Lors d’une de ses sorties médiatiques après son arrivée au Premier ministère, Apollinaire Kyèlem de Tambèla informait que des leaders d’Organisations de la société civile « sont venus nous voir » et ont demandé de leur donner de l’argent pour qu’elles organisent des manifestations de soutien à la transition. Naturellement avait-il, « nous n’avons pas d’argent pour ça ».
Ce qui veut dire deux choses. D’abord « tout étant urgent » et la priorité de la transition étant de chercher les moyens (tous les moyens) pour lutter contre le terrorisme, il n’est donc pas question de dilapider les maigres ressources de la nation dans des manifestations inutiles. Ensuite, le Premier ministre signifiait par ces propos qu’en réalité, la transition n’a pas besoin de soutien à travers des manifestations dans la rue. Car, peut-on comprendre, ce n’est pas la rue qui a fait le coup d’État, ce n’est donc pas à la rue d’imposer et d’imprimer la cadence. Malheureusement, le vers était déjà dans le fruit si bien qu’aujourd’hui, la transition est prise dans son propre piège, à la limite, congénital.
Les manifestations organisées au moment même où se déroulait le coup d’État du 30 au 2 octobre étaient déjà le mauvais signe que lorsqu’on parvient au pouvoir par la rue, on risque de diriger par la rue. C’est ce que vit la transition en ce moment. Ce qui est dangereux car en aucun cas, la rue dont les revendications ne sont pas toujours réfléchies, muries et homogènes, ne peut servir de boussole à un pouvoir. Notamment quand il s’agit d’une transition comme celle qui est en cours actuellement et dont les objectifs sont bien connus : restaurer l’intégrité territoriale du pays en le libérant des groupes armés terroristes et refonder la gouvernance. Qui est donc l’auteur des manifestations et à qui profitent-elles ? Quand on sait que le pouvoir militaire à son arrivée a suspendu les activités des partis politiques et des organisations de la société civile, on peut, naïvement, estimer qu’il n’en est ni l’instigateur ni le financier. Mais comme il ne dit rien et laisse faire, on peut aussi, naïvement, l’accuser d’en être le commanditaire. Si tel est le cas, à quelle fin ?

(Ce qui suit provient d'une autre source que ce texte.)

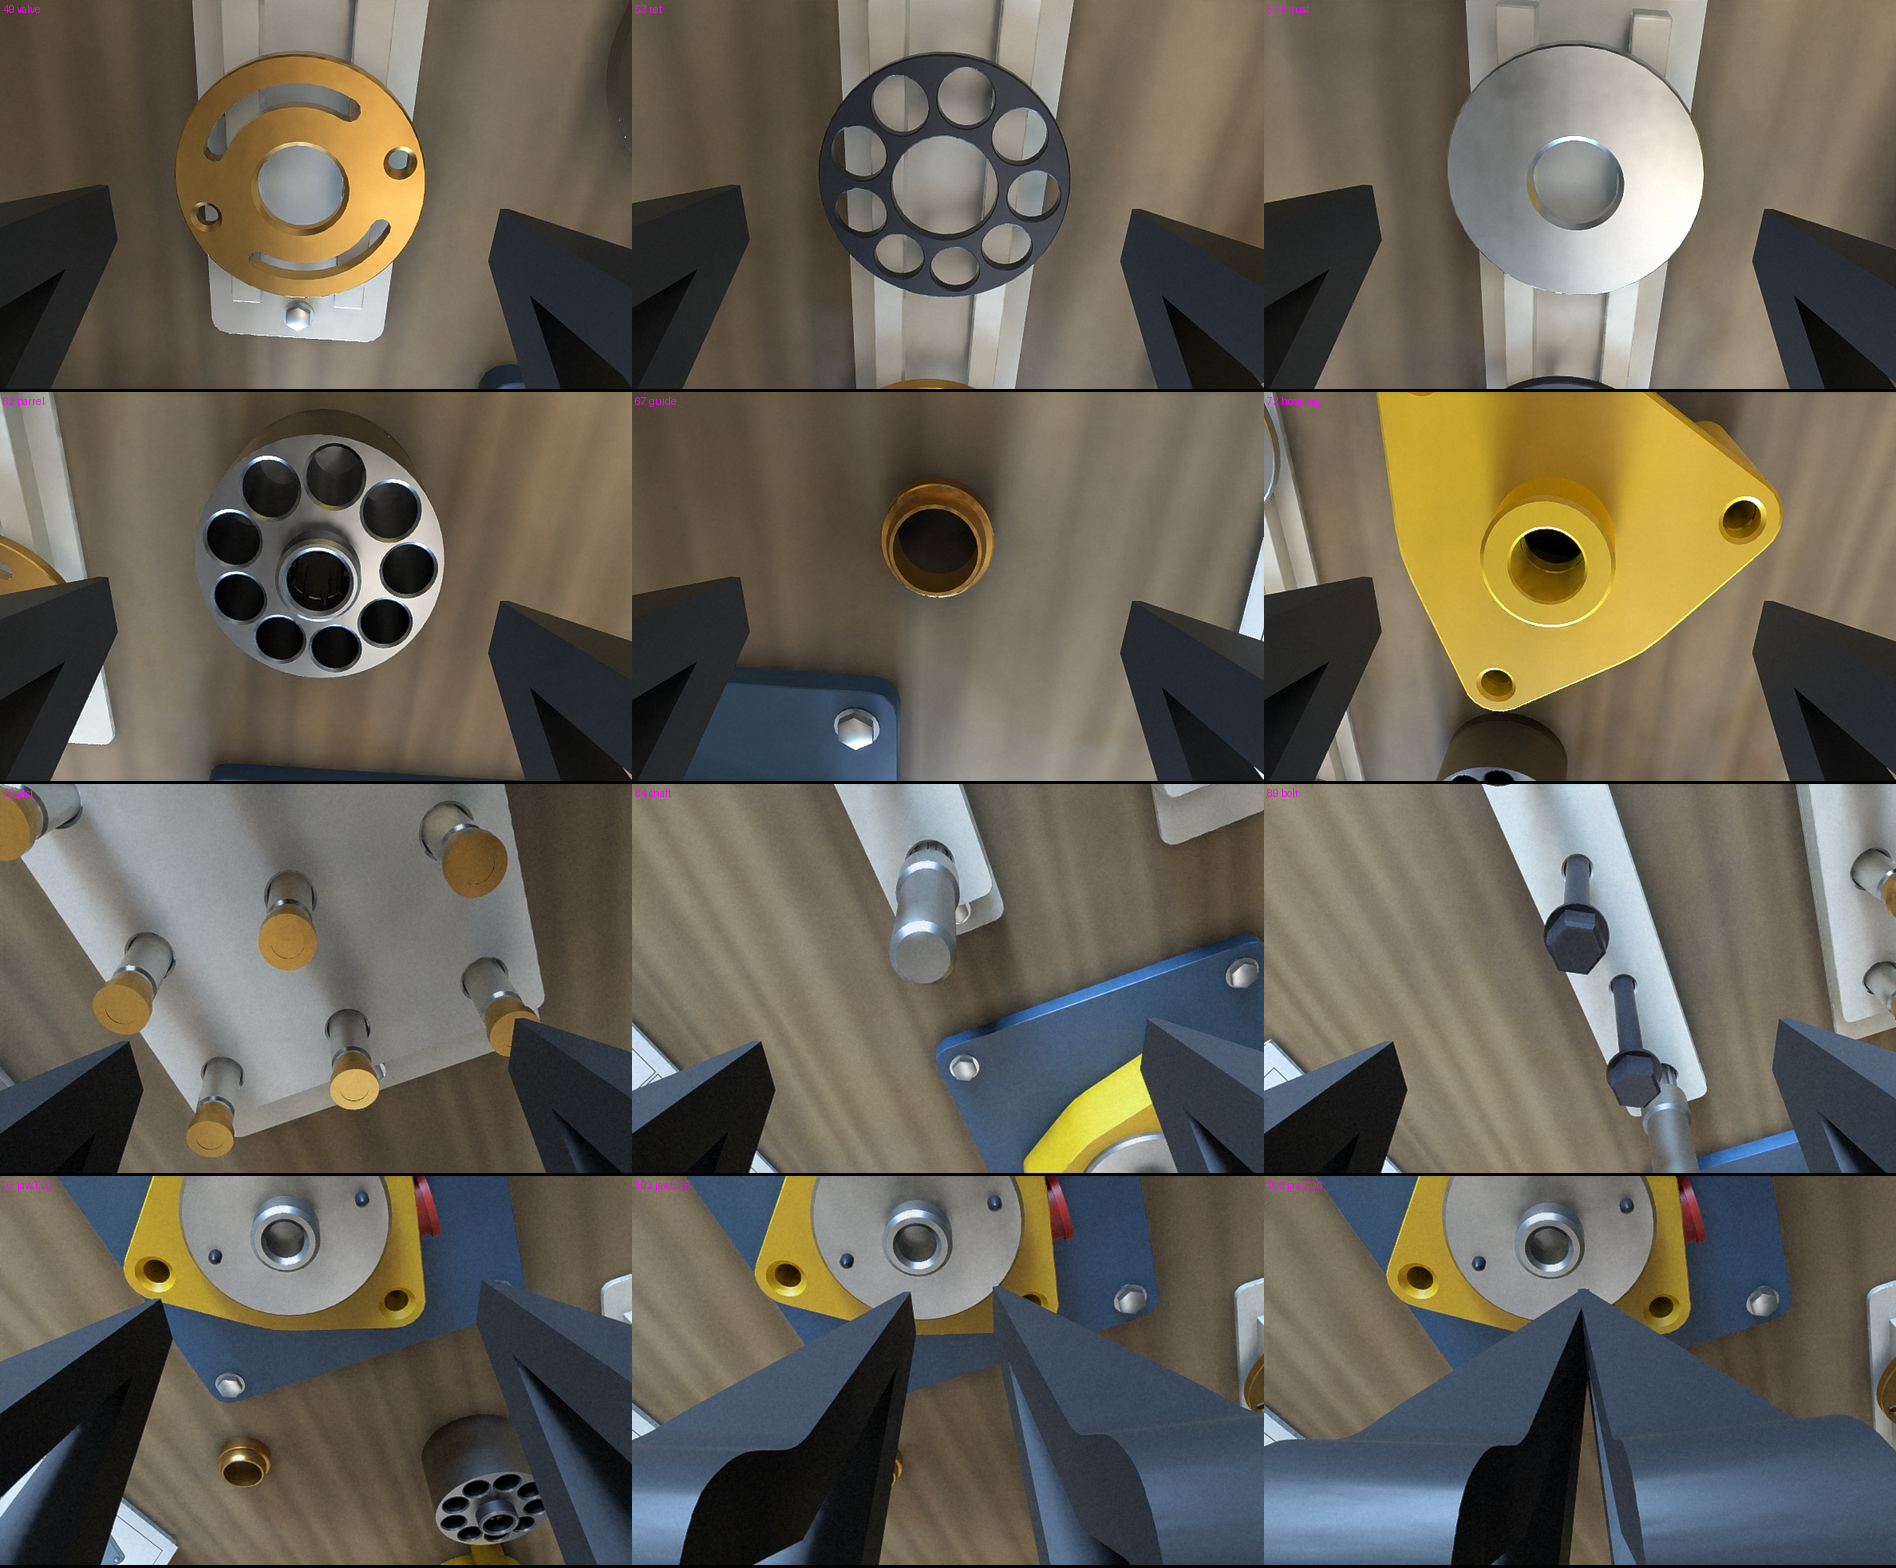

Le pouvoir militaire de la transition est un pouvoir de fait. Qu’on manifeste pour le soutenir ou pas, il l’est déjà. La seule et intelligible manifestation à tenir, c’est celle de répondre aux objectifs de la transition. Autrement, les moyens financiers et logistiques qui sont mobilisés aujourd’hui pour organiser toutes ces manifestations dans le but de soutenir la transition pouvaient servir d’effort de guerre pour soutenir les Volontaires pour la défense de la patrie qui donnent leurs vies sur le théâtre des opérations pour défendre la patrie. En outre, l’un des principaux dangers de ces manifestations, est leur glissement vers la religion. Le pouvoir de la transition est-il un pouvoir religieux ? Est-ce par la religion qu’il veut diriger et se maintenir au pouvoir ? Il faut vite clarifier tout cela avant qu’il ne soit trop tard.